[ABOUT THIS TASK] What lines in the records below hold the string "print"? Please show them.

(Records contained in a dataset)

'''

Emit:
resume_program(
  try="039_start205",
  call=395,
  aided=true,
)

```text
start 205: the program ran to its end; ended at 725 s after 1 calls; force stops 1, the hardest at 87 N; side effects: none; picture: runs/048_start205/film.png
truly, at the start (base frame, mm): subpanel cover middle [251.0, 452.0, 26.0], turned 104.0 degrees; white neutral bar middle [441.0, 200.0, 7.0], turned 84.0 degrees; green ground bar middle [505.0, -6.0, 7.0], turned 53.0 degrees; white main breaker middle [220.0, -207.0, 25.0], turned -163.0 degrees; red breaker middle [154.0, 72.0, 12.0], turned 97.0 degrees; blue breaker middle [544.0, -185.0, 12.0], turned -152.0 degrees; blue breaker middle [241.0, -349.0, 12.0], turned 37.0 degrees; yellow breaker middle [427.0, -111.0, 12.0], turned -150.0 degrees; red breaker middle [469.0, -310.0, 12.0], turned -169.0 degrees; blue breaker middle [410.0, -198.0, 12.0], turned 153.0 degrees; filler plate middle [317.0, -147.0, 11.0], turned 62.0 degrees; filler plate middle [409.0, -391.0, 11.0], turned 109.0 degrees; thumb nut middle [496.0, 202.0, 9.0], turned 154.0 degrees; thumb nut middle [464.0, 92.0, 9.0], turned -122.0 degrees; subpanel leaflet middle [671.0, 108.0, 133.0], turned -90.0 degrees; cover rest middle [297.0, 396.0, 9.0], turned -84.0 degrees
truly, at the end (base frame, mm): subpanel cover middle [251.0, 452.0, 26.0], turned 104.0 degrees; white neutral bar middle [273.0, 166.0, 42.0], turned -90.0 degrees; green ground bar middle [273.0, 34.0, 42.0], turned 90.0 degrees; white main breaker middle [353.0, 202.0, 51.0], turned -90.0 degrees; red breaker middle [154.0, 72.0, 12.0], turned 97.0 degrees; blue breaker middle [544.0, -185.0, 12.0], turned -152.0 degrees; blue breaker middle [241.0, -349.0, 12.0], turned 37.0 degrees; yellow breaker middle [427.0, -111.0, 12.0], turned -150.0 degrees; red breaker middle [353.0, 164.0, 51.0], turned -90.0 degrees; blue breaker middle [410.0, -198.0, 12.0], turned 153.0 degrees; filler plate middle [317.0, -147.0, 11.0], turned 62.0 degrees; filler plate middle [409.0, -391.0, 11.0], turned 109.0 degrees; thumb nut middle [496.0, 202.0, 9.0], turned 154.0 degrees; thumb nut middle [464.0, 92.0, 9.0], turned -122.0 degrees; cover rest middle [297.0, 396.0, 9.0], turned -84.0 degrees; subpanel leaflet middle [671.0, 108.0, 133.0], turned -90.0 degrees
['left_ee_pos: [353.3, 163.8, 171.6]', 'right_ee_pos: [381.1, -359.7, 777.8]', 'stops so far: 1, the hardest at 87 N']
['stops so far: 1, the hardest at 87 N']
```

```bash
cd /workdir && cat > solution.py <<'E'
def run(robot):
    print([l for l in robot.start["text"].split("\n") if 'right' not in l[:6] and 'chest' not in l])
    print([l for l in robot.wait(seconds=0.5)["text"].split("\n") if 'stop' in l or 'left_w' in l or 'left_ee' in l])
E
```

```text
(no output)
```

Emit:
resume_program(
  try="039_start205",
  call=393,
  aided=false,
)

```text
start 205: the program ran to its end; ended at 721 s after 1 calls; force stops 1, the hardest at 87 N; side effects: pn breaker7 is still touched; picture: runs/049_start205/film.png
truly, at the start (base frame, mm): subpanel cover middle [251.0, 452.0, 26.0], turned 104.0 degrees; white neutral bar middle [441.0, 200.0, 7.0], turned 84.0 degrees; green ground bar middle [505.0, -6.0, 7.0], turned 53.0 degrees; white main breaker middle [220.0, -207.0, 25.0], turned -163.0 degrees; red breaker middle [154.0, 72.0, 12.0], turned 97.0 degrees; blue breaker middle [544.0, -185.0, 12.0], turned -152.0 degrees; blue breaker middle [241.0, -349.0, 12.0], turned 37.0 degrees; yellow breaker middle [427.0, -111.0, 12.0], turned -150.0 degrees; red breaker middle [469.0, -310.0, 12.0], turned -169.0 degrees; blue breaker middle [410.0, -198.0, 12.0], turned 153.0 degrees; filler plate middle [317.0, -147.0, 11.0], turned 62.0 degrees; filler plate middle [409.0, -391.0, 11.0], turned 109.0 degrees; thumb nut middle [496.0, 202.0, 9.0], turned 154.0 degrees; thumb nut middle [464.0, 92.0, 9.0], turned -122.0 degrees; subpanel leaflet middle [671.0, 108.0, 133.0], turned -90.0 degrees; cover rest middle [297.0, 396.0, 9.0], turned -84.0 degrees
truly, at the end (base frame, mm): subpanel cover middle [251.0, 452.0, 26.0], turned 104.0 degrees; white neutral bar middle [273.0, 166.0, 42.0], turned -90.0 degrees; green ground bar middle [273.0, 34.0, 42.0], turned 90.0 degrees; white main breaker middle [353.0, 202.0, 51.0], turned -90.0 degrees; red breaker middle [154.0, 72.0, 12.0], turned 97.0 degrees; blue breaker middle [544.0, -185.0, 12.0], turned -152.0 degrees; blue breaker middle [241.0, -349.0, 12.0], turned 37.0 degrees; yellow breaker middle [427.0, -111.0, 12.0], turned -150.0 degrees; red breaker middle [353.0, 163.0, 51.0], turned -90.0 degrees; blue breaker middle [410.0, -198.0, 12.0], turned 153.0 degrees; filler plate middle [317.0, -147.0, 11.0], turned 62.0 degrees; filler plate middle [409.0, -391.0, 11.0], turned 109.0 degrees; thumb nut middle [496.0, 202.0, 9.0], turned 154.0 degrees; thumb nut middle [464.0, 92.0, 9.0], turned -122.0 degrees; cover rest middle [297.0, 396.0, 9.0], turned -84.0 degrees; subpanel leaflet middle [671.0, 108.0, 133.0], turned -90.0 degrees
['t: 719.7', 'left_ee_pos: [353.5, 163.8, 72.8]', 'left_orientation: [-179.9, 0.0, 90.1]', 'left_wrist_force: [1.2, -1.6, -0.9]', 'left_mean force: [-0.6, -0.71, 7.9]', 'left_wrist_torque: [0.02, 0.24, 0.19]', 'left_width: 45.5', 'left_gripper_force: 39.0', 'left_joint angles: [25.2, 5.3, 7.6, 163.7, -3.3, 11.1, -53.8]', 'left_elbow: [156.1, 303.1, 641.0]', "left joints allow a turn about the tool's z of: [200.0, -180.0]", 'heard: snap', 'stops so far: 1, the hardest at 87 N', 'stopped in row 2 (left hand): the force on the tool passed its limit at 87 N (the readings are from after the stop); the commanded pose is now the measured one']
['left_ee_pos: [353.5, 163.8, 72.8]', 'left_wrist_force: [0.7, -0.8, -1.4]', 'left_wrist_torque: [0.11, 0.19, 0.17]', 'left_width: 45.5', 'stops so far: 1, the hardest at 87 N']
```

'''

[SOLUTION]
    print([l for l in robot.start["text"].split("\n") if 'right' not in l[:6] and 'chest' not in l])
    print([l for l in robot.wait(seconds=0.5)["text"].split("\n") if 'stop' in l or 'left_w' in l or 'left_ee' in l])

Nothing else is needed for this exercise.